By DrScienceDaddy (not verified) on 23 Jun 2010 #permalink

My sister had to read a textbook called "Men's Lives" for her women's studies degrees (take that, WATM whiners!). There was a lot of study about housework and who does what how often (for hetero couples), and tactics men use to avoid doing housework...that kind of stuff. It was pretty interesting. Faking incompetency is popular.

Thanks for the shout out to the Advance portal and program activities!

The question of revealing personal details versus commenting intelligently on books/articles/other blog posts is interesting. I write on motherhood and mothering a great deal from my perspective as a women's historian, and I have a lot of commenters who have been vexed by the fact that I don't reveal whether or not I am a mother. But, their vexation is precisely why I don't--for example on discussions of breast feeding, everyone feels very passionately about their own personal experiences but I don't think that's helpful when interrogating (for example) the implications of the Breastfeeding Imperative among women of particular class and educational backgrounds. Whether or not I have ever breastfed an infant is irrelevant, since (like the scibloggers) I'm writing from my disciplinary training and expertise.

In short, I agree with you, Zuska, that discussions of one's household management are not only unnecessary, but they're necessarily n=1, and who really gives a crap about one example? People can do better than that if they read and try a little harder.

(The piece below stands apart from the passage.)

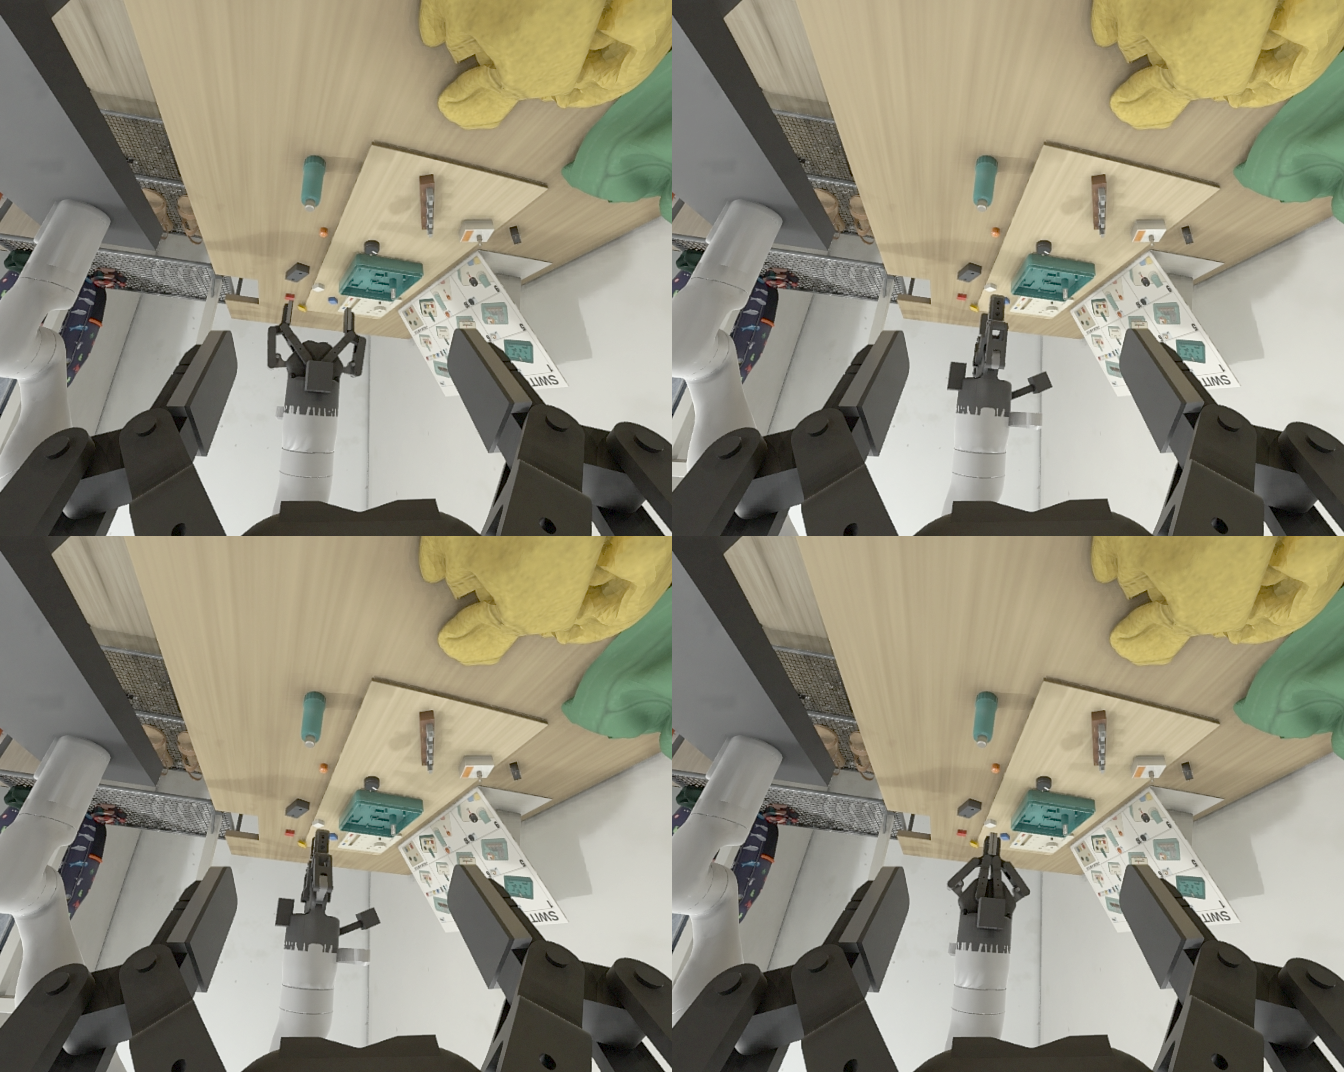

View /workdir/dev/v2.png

My SO tries very hard to avoid any conversation on household chores. If pressed very hard, he will say that I do way more than my fair share and he's a bastard. Although he believes this, it is like pulling teeth to get him to do anything besides mow the lawn.

Projecting my SO's attitude onto scienceblogger dudes: they can't write about work-life balance in abstract because facts found in their writing could be used against them by their SOs. They have a sweet deal and don't want to jeopardize it.

Well Lyrl, maybe you should give him a bill for your services. Make a time sheet. If he knows he isn't doing his share and makes it so hard for you to get some help you should at least be fairly compensated for your effort. It would only be fair.